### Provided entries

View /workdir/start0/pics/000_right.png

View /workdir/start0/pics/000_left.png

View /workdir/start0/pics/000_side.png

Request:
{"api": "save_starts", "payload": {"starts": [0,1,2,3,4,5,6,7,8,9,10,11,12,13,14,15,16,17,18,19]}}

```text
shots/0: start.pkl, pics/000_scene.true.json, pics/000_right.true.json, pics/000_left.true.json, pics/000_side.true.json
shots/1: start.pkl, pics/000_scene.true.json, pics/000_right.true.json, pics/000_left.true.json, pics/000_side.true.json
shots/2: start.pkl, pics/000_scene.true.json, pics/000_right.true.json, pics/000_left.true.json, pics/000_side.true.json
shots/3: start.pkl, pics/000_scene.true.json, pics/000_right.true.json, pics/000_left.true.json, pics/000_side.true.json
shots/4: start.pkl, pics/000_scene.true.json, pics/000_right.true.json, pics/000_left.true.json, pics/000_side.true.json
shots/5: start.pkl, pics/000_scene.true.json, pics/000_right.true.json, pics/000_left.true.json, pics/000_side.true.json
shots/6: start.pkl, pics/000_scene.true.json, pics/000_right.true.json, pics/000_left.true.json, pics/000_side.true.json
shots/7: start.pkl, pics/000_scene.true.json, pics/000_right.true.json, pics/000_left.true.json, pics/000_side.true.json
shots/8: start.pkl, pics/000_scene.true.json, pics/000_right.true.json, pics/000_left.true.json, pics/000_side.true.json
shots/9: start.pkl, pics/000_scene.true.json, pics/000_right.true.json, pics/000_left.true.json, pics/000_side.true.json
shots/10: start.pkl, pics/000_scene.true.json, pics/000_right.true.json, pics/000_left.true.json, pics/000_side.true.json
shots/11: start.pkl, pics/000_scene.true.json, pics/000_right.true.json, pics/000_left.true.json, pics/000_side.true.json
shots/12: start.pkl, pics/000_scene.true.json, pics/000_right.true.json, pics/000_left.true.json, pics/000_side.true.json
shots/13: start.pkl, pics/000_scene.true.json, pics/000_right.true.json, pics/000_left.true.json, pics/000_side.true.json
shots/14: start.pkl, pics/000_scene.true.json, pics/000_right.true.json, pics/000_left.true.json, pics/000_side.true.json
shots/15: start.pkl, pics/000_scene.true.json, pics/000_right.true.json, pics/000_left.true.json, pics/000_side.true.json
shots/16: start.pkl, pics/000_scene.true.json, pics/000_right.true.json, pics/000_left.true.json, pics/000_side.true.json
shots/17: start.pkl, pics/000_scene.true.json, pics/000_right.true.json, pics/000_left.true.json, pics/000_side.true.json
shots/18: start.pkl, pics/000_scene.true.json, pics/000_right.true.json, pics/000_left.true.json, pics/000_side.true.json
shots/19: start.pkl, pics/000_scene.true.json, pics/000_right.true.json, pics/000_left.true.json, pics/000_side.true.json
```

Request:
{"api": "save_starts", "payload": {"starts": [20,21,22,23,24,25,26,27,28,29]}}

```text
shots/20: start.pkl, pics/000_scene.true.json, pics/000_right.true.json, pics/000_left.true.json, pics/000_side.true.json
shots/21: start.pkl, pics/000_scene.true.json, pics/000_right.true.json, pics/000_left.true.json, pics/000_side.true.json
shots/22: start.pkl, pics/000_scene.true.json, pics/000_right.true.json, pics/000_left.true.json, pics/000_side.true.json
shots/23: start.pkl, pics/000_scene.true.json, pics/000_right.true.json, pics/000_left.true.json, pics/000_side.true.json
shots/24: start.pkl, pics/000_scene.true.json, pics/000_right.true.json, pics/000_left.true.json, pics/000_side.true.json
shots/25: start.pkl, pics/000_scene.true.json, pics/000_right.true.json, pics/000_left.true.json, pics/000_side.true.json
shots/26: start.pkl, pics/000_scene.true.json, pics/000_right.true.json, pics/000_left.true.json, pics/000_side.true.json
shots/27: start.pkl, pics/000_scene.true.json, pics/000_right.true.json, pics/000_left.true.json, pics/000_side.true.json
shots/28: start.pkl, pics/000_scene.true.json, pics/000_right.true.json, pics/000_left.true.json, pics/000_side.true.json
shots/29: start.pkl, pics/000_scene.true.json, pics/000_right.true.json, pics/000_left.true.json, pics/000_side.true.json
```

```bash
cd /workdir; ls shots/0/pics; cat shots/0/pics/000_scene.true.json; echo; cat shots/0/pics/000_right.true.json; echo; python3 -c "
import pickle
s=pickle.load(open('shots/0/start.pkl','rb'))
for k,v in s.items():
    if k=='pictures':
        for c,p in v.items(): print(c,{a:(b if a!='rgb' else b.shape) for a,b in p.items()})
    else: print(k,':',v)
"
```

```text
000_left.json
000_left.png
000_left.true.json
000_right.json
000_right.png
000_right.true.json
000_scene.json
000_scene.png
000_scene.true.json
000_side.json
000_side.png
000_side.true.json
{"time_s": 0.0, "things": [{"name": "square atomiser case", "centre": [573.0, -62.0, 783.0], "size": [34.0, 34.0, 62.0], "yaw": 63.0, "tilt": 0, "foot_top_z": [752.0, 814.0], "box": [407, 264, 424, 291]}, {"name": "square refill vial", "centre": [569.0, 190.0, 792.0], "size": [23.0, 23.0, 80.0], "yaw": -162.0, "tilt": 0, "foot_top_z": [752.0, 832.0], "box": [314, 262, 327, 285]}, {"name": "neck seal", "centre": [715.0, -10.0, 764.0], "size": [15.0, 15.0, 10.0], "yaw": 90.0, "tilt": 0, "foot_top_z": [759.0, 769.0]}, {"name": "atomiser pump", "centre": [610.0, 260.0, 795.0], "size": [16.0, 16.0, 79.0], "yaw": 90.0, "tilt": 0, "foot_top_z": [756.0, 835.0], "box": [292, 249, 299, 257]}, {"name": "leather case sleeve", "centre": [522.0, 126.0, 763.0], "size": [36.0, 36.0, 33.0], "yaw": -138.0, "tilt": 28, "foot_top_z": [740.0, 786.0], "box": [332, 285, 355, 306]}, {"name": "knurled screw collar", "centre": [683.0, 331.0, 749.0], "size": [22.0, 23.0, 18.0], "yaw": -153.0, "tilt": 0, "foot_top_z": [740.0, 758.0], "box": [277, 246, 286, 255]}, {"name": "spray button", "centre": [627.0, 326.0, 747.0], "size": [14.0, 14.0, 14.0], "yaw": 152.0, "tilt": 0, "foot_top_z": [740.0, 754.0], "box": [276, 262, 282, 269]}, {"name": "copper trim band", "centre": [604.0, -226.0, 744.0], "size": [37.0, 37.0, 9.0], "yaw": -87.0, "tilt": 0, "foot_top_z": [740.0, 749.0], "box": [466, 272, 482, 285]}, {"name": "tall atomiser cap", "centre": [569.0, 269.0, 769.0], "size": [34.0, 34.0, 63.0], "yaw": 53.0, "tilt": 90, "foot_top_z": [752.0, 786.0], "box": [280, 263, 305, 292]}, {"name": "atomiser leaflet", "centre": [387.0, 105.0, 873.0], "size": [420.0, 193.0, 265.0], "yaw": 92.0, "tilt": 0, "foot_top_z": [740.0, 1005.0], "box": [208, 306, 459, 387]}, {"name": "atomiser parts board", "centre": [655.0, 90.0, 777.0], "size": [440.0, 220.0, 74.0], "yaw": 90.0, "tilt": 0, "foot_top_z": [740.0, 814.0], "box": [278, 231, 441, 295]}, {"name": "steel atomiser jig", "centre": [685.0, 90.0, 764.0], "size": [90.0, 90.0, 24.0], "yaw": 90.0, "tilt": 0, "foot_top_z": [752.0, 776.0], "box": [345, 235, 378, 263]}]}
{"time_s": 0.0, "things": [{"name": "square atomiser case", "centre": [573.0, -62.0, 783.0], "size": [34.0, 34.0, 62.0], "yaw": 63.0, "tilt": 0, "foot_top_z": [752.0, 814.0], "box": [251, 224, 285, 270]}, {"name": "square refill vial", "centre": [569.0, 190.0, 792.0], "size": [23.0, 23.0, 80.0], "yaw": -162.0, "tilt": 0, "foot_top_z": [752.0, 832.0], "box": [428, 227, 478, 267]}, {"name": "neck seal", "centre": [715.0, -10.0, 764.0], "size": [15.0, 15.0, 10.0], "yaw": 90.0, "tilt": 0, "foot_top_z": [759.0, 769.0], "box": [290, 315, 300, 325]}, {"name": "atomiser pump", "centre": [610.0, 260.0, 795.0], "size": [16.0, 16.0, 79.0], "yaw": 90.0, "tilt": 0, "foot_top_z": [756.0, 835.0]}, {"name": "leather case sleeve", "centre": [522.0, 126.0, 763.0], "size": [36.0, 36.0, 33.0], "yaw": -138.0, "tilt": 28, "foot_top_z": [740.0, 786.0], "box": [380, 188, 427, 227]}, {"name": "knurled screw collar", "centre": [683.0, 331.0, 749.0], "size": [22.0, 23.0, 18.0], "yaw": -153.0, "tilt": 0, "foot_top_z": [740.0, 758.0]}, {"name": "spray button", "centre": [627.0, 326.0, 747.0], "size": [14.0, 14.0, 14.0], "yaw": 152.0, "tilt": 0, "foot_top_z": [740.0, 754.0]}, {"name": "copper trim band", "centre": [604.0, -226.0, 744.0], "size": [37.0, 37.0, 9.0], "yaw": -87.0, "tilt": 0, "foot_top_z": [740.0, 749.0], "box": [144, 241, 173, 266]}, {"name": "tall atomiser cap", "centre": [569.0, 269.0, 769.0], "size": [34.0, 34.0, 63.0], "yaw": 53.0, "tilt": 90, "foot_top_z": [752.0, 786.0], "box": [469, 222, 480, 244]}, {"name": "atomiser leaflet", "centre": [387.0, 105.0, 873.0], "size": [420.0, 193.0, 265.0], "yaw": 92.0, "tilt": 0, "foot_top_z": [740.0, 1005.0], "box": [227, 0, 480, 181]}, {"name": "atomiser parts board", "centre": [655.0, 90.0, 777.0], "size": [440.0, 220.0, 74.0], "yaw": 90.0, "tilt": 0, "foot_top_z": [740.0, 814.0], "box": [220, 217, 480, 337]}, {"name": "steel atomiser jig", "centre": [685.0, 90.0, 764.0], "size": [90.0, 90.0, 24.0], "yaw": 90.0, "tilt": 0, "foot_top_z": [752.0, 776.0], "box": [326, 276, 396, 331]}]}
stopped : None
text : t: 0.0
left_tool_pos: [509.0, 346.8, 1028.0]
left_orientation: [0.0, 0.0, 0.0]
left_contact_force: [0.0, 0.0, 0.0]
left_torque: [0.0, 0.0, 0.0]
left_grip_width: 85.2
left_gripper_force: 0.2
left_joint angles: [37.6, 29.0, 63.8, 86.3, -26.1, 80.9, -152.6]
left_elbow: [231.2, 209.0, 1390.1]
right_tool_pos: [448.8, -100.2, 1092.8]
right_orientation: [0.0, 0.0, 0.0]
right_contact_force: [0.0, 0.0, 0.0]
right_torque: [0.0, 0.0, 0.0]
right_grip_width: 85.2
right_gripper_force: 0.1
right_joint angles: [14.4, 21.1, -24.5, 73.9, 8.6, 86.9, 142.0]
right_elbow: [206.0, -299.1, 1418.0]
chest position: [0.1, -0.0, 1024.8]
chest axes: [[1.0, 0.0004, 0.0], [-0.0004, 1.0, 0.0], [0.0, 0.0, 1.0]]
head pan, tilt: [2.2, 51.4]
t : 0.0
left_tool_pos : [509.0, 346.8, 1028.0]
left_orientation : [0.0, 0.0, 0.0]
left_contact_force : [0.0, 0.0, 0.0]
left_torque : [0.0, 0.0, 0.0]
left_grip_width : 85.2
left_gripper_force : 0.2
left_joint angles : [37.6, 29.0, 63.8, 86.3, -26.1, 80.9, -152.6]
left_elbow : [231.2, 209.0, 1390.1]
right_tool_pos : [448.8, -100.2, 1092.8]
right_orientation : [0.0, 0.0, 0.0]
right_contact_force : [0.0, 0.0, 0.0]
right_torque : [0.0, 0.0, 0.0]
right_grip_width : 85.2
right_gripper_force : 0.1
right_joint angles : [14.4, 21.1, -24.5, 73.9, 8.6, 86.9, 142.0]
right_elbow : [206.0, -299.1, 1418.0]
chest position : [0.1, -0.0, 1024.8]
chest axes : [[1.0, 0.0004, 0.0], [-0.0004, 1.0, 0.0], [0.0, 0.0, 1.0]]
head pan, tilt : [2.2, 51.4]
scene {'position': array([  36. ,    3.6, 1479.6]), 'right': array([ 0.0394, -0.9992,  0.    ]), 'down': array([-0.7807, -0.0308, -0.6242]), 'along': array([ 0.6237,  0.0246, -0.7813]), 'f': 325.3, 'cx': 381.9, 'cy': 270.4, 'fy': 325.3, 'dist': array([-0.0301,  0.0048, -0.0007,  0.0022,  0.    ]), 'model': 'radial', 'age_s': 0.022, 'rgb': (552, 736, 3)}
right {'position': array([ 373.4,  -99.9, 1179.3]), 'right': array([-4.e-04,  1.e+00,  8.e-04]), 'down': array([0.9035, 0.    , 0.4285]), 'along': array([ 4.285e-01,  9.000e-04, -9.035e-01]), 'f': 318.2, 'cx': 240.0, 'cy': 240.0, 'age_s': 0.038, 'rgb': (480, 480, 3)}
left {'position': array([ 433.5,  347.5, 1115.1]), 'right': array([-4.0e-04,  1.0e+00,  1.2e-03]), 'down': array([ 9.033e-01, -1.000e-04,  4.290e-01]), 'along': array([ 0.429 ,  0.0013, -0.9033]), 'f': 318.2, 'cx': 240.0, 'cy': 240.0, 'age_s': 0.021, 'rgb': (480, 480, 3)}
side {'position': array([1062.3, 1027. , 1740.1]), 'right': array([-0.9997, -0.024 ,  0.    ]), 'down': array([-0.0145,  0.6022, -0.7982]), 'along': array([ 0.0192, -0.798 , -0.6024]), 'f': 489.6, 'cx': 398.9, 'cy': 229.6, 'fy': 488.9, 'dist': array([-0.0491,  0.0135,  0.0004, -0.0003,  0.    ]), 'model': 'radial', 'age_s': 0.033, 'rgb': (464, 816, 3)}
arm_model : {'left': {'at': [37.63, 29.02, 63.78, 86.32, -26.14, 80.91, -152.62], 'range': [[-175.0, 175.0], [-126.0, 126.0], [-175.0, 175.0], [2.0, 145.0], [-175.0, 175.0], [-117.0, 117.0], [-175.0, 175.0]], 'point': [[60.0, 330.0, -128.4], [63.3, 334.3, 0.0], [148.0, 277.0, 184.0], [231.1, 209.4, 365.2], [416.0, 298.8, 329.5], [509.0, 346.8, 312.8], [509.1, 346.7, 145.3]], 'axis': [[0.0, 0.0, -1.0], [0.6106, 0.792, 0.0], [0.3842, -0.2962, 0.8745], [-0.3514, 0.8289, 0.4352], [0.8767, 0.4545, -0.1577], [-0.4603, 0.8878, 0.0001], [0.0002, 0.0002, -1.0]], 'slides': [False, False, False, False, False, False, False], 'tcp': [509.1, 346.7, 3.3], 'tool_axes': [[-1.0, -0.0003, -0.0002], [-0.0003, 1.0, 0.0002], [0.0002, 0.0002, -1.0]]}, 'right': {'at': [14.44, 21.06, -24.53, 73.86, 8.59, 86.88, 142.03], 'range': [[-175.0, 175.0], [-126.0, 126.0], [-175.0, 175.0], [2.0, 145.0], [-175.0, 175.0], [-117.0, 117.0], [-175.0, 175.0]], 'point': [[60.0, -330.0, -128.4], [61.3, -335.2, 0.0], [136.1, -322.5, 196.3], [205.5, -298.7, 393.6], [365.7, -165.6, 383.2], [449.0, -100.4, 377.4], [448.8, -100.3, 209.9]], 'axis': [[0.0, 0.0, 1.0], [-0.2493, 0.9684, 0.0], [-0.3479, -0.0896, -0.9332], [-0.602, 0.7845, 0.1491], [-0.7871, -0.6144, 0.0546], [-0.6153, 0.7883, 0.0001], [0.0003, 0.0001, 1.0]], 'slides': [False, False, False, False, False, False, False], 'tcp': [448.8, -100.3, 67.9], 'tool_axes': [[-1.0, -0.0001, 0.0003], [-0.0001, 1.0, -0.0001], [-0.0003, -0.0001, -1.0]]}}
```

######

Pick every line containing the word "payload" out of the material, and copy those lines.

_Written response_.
{"api": "save_starts", "payload": {"starts": [0,1,2,3,4,5,6,7,8,9,10,11,12,13,14,15,16,17,18,19]}}
{"api": "save_starts", "payload": {"starts": [20,21,22,23,24,25,26,27,28,29]}}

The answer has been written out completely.